Un periodista del extranjero podría creer que Alan García está libre de polvo y paja gracias al espurio fallo. Pero los peruanos sabemos qué calidad tienen la mayoría de nuestros jueces, de qué aguas turbias proceden, a qué acequias se acercan a beber. Y de qué modo el Apra reina entre sus filas.
Cuando mucha gente pregunta por qué los inteligentes y los decentes se alejan de la política, por qué a los jóvenes los corroe el asco o el escepticismo o la rabia cuando les mientan la palabra "política", pues esta es la respuesta: porque la nuestra tiene en su menú estelar a un presidente ladrón que está en la cárcel, a uno semejante que está siendo investigado y que debería terminar en ella y a un tercero, gemelo de los otros, que es socio de jueces y mandatario informal del Ministerio Público.
Desacatar el fallo del poder judicial es un deber moral del Congreso.

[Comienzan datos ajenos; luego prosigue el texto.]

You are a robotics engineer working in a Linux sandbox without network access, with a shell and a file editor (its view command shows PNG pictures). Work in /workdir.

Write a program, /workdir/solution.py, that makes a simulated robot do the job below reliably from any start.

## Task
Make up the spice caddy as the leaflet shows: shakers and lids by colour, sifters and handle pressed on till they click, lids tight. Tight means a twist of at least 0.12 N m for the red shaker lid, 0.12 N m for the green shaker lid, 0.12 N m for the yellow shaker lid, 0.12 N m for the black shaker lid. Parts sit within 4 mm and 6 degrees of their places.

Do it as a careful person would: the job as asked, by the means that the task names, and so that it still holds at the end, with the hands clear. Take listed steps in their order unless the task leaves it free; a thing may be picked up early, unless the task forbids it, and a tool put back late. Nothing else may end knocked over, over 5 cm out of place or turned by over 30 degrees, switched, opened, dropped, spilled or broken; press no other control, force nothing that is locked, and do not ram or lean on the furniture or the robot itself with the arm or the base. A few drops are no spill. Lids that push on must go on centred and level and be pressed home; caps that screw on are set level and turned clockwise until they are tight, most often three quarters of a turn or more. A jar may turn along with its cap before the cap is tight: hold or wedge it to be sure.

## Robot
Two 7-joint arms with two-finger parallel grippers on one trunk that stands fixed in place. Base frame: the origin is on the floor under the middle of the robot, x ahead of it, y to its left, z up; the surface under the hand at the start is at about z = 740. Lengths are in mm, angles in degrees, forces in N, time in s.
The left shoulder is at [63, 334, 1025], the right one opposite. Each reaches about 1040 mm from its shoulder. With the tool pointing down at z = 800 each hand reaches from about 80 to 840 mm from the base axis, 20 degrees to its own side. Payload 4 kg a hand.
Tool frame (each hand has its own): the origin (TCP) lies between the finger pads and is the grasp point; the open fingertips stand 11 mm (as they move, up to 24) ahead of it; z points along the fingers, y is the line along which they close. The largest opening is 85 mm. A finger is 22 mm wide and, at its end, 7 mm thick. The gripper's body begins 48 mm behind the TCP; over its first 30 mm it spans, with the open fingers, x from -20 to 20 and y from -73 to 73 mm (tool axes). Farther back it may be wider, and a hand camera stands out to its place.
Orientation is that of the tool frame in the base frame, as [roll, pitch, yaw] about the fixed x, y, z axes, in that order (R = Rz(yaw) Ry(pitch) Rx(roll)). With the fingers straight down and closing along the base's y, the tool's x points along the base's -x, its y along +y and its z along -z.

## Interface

No puede haber respeto a un poder judicial que mete la uña para salvar a un favorito argumentando que no fue debidamente citado cuando la aludida invitación de la Megacomisión tiene cuatro páginas y abunda en precisiones.Inhabilitar a García no es una opción. Es una necesidad para devolverle al país la oportunidad de ser otra vez respetable.